Global investment vampires have positioned themselves to suck our libraries dry
As a hyperlexic child, I read the way other people breathed —
constantly if allowed, desperately if thwarted. As an adult, books are
still only slightly less necessary to me than air. I read over a hundred
of them every year — many times more books than a permanent member of
the precariat like myself could ever afford to buy.
I love libraries because time and again, they have been my literal
lifeline. As an abused child and as a financially insecure adult,
library access to books has often kept me this side of suicidal levels
of despair. The thought of anything threatening public libraries makes
me ready to fight someone with my actual teeth.
Never have libraries in the United States been more threatened than they are right now. There are politicians across the country banning thousands of books and making it illegal for minors to access library materials.
But there’s another threat to libraries looming that I haven’t seen anyone else talking about: capitalist enshittification.
“Enshittification” is a great word, in part because it seems
self-explanatory: it’s the active process by which a thing that used to
be good deteriorates into utter crap. (It’s also great because, you
know, <gestures at the entire world> zeitgeist.)

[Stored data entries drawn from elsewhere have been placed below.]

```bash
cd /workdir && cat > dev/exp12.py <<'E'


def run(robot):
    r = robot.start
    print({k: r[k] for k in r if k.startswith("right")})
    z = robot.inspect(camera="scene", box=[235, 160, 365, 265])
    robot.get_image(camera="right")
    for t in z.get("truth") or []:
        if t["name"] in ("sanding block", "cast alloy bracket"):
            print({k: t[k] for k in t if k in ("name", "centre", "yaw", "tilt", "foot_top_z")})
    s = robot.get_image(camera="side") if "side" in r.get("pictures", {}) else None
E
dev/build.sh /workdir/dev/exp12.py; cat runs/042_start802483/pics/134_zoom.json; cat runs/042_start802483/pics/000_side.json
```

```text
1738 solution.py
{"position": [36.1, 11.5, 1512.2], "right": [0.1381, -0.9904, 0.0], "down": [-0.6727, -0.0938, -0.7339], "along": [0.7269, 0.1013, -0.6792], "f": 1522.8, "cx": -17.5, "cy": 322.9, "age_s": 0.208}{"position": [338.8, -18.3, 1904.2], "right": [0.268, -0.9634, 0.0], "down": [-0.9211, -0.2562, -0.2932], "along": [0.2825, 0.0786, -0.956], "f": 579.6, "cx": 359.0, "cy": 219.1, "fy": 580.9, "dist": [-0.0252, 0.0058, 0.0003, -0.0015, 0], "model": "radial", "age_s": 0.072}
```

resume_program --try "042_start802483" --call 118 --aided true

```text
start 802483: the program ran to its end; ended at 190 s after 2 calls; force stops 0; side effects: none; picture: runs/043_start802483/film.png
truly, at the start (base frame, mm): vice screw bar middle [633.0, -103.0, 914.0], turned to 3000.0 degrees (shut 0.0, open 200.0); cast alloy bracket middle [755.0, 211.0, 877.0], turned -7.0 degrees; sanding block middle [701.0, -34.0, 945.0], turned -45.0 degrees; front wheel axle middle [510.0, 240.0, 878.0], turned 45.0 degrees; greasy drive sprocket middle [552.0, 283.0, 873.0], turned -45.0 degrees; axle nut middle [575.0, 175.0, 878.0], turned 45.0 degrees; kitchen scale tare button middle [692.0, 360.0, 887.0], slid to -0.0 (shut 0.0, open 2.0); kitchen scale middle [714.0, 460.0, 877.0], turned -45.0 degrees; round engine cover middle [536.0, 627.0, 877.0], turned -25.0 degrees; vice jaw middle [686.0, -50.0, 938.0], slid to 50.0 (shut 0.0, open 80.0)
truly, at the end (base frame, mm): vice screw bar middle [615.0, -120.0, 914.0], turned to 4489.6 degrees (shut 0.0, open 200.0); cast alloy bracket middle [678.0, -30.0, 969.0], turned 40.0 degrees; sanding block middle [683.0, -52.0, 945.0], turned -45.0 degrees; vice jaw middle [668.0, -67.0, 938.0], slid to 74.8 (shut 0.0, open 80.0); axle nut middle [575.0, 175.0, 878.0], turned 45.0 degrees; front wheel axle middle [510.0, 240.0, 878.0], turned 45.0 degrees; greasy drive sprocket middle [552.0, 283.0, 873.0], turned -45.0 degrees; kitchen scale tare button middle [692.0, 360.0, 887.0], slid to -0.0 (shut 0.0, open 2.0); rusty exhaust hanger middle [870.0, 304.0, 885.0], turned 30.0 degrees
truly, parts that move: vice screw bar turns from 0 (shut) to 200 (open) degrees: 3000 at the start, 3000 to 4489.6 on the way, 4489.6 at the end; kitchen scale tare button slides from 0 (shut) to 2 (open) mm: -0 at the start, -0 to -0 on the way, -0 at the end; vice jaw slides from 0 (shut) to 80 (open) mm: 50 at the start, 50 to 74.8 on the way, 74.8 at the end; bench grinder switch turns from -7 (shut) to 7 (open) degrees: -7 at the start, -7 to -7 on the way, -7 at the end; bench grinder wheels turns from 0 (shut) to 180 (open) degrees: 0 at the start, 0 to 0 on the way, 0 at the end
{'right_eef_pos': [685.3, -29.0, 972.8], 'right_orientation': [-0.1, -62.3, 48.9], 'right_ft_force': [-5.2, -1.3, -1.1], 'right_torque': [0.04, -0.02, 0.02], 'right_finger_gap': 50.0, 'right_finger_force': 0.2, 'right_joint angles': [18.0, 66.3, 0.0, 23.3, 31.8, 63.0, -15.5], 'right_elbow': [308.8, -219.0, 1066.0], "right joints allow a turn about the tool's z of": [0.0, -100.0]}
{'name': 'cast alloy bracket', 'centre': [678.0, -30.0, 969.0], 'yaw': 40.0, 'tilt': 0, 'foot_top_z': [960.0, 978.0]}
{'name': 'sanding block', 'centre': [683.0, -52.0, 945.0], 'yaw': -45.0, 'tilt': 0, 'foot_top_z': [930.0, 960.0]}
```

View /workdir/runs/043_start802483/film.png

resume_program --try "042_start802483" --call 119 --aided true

But if you’ve been using the word in a broad sense without being aware of the precise context it was coined to describe, you’re missing out on an important insight.
Here
is how platforms die: first, they are good to their users; then they
abuse their users to make things better for their business customers;
finally, they abuse those business customers to claw back all the value
for themselves. Then, they die.
I call this enshittification,
and it is a seemingly inevitable consequence arising from the
combination of the ease of changing how a platform allocates value,
combined with the nature of a “two sided market,” where a platform sits
between buyers and sellers, holding each hostage to the other, raking
off an ever-larger share of the value that passes between them.
That’s
from an essay by Cory Doctorow, in which he goes on to use the examples
of Amazon and Facebook to demonstrate exactly how corporations have
successfully run the enshittification playbook, making themselves heaps
of money while screwing over everyone else. If you haven’t read it,
please go do that now, because everything I’m going to say next is built on an understanding of that recurring pattern.
Okay,
so. If you’re a rapacious corporation looking to make a killing with
this particular capitalist bait-and-switch playbook, the first thing you
do is identify a middleman position: between buyers and sellers,
consumers and advertisers, riders and drivers, readers and writers …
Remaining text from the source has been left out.